Solve -12:-6·(-8+4): Order of Operations with Negative Numbers

Q: Why do I solve the division before the multiplication?

Division and multiplication have equal priority in PEMDAS, so you solve them from left to right. Since division ($ -12 ÷ (-6) $) appears first, you do it before the multiplication.

Q: How do I know if dividing two negatives gives a positive?

Remember the sign rules: negative ÷ negative = positive. Think of it as $ \frac{-12}{-6} = \frac{12}{6} = 2 $. The two negative signs cancel each other out!

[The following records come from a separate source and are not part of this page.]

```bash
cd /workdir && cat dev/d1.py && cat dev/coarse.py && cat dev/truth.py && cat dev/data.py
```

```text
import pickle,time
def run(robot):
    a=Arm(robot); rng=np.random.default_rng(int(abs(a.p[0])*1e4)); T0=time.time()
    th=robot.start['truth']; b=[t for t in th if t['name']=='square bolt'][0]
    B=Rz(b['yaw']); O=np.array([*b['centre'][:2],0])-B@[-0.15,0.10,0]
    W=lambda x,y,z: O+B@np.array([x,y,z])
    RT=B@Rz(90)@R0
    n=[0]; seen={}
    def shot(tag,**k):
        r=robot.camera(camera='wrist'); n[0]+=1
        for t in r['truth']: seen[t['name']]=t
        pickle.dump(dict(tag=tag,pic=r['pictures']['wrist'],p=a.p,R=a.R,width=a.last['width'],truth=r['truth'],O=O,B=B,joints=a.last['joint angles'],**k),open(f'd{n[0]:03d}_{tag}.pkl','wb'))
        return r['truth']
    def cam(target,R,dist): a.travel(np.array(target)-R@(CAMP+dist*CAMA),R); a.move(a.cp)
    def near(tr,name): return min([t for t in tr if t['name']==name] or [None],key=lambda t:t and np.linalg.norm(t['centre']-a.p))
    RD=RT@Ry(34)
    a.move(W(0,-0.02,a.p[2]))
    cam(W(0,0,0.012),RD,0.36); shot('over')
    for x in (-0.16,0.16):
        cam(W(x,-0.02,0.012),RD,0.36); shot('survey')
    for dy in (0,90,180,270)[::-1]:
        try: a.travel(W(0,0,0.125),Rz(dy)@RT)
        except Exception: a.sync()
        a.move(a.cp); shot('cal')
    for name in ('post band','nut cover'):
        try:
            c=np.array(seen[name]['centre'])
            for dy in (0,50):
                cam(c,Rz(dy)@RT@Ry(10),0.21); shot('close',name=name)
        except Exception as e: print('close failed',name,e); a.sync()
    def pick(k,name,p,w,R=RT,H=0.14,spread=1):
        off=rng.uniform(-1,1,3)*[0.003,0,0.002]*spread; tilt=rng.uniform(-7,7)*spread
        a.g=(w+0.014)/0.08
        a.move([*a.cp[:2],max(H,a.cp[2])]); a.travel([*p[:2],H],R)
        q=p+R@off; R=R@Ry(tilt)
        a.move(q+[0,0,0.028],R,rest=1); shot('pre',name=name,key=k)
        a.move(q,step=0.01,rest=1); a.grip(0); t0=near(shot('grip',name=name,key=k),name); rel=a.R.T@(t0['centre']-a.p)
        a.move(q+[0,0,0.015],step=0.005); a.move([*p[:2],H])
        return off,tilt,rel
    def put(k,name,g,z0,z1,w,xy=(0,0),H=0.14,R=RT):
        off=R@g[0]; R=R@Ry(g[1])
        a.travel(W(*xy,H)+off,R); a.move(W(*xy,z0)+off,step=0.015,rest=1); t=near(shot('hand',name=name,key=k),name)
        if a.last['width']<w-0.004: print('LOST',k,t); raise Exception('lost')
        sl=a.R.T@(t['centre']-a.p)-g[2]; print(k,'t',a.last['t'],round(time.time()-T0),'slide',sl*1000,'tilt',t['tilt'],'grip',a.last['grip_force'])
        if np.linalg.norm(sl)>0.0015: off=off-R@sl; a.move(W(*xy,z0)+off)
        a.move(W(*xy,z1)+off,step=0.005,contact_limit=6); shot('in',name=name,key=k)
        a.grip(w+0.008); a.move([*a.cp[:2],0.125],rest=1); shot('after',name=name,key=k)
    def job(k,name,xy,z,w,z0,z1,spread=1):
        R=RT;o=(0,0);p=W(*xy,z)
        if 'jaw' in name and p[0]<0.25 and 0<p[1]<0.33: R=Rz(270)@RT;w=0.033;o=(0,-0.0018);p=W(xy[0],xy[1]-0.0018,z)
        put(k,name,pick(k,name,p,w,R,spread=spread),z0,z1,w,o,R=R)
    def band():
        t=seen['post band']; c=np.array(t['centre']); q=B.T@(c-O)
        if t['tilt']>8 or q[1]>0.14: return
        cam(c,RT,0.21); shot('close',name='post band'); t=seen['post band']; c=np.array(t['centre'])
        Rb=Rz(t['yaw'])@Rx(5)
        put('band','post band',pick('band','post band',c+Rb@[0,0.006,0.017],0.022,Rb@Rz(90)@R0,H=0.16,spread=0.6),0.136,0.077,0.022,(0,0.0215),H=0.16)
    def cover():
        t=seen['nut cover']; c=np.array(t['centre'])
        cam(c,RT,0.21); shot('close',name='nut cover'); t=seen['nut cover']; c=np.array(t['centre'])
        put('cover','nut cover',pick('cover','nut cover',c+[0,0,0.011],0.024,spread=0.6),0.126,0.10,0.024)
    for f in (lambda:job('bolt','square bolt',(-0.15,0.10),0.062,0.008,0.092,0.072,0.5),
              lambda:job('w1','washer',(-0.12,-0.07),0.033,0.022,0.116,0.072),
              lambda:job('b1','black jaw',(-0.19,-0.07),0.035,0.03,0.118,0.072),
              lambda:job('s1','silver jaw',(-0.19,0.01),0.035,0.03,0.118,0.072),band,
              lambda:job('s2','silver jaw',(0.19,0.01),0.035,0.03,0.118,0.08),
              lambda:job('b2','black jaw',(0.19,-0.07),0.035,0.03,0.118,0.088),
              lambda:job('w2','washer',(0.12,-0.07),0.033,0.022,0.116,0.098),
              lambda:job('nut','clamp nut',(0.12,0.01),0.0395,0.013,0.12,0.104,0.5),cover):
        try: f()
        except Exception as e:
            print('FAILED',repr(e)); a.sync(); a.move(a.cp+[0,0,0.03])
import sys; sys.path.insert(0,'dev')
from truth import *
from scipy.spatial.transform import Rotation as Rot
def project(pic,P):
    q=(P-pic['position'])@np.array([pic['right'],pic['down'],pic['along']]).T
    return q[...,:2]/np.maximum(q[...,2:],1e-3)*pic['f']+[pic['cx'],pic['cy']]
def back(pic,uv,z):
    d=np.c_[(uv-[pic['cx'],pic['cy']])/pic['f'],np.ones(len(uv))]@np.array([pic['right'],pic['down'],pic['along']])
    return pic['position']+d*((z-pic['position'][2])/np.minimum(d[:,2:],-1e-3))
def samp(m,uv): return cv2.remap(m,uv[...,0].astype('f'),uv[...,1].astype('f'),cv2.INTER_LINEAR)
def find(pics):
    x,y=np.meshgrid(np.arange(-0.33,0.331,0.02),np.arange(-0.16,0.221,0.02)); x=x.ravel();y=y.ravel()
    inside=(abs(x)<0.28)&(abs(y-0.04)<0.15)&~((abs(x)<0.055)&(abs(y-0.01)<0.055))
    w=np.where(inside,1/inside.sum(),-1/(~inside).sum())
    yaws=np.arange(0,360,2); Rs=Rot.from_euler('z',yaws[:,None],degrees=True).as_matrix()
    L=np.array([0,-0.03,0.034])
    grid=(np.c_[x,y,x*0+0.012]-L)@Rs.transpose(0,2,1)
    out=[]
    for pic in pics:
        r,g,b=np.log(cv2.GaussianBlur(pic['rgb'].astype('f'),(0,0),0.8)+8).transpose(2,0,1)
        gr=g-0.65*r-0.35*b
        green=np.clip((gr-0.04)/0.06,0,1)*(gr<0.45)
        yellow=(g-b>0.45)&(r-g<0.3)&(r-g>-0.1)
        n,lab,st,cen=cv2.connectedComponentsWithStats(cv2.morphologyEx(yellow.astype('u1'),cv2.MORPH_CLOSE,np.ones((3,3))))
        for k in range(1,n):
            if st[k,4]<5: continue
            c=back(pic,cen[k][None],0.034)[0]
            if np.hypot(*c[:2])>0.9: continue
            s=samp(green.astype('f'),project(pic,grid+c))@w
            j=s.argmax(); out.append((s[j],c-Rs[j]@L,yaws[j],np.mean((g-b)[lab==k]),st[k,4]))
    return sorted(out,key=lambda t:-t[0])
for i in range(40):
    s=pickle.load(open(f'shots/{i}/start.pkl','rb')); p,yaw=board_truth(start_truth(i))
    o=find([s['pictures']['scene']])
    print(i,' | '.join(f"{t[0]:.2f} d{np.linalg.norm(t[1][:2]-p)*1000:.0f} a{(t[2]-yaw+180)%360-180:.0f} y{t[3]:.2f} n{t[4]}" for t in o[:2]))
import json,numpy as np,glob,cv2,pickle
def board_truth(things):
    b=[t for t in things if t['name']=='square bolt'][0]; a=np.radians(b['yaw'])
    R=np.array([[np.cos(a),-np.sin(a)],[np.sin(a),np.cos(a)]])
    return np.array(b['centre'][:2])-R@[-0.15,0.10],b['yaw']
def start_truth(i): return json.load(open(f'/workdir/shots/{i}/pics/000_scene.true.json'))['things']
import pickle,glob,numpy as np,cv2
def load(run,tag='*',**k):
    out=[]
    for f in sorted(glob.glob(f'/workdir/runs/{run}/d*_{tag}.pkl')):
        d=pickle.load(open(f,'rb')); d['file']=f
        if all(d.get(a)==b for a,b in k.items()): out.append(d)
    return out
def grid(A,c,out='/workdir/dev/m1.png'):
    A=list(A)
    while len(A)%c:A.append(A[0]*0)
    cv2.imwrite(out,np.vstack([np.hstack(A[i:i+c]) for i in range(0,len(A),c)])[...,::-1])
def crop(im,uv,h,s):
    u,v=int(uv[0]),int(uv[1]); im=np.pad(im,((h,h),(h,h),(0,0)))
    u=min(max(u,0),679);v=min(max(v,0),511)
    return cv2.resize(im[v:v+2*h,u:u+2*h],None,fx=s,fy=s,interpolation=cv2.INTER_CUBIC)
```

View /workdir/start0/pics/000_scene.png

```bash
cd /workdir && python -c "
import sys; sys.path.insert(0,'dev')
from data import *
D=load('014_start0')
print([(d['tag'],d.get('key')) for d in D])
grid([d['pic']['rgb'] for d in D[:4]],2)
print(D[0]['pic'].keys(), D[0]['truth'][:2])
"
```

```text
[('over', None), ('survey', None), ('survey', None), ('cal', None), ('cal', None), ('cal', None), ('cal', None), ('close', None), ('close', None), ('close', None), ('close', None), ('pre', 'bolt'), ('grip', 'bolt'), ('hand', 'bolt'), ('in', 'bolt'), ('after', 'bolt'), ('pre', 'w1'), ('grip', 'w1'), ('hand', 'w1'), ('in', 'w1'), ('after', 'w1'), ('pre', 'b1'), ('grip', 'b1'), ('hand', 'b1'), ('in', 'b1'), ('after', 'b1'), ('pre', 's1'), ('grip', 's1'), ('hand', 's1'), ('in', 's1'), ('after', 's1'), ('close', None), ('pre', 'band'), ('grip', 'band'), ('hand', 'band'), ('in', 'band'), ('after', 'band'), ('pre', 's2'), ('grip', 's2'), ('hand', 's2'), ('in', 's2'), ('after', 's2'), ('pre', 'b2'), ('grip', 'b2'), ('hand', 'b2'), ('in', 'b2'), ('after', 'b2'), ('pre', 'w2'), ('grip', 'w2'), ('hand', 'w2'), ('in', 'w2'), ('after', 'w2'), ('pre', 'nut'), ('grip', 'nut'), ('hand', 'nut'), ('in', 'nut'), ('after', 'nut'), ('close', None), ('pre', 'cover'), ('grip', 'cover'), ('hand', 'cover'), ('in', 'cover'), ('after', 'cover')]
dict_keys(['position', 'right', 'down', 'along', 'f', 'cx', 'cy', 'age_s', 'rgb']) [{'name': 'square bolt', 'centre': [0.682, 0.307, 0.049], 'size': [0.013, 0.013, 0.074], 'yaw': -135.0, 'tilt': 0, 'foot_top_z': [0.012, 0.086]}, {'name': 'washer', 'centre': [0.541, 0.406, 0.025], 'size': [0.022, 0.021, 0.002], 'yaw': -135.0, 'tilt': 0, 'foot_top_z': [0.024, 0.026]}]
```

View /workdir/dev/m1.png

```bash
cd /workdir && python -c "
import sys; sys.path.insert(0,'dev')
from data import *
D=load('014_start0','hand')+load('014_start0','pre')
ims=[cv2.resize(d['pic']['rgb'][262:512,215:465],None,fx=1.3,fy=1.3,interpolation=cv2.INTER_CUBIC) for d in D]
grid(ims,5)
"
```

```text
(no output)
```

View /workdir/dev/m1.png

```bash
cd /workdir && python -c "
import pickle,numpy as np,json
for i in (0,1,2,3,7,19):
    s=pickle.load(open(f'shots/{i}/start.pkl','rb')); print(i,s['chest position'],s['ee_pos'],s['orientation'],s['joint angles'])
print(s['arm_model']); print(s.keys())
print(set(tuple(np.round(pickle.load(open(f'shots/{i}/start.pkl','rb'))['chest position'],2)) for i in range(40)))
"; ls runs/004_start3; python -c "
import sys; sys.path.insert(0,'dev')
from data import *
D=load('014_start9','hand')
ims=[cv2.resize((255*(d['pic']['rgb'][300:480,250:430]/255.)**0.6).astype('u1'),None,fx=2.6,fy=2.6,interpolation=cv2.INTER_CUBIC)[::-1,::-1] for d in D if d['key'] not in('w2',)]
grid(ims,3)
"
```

Q: What if I forget to solve the parentheses first?

You'll get the wrong answer! Parentheses have the highest priority in PEMDAS. Always solve $ (-8 + 4) = -4 $ before doing any other operations.

Q: Can I rewrite the division as a fraction?

Absolutely! Writing $ -12 ÷ (-6) $ as $ \frac{-12}{-6} $ often makes it easier to see that you're dividing two negatives, which gives a positive result.

Q: How do I check if my final answer is correct?

Substitute your answer back into the original expression: $ -12 ÷ (-6) × (-8 + 4) $. Following order of operations should give you $ -8 $ again!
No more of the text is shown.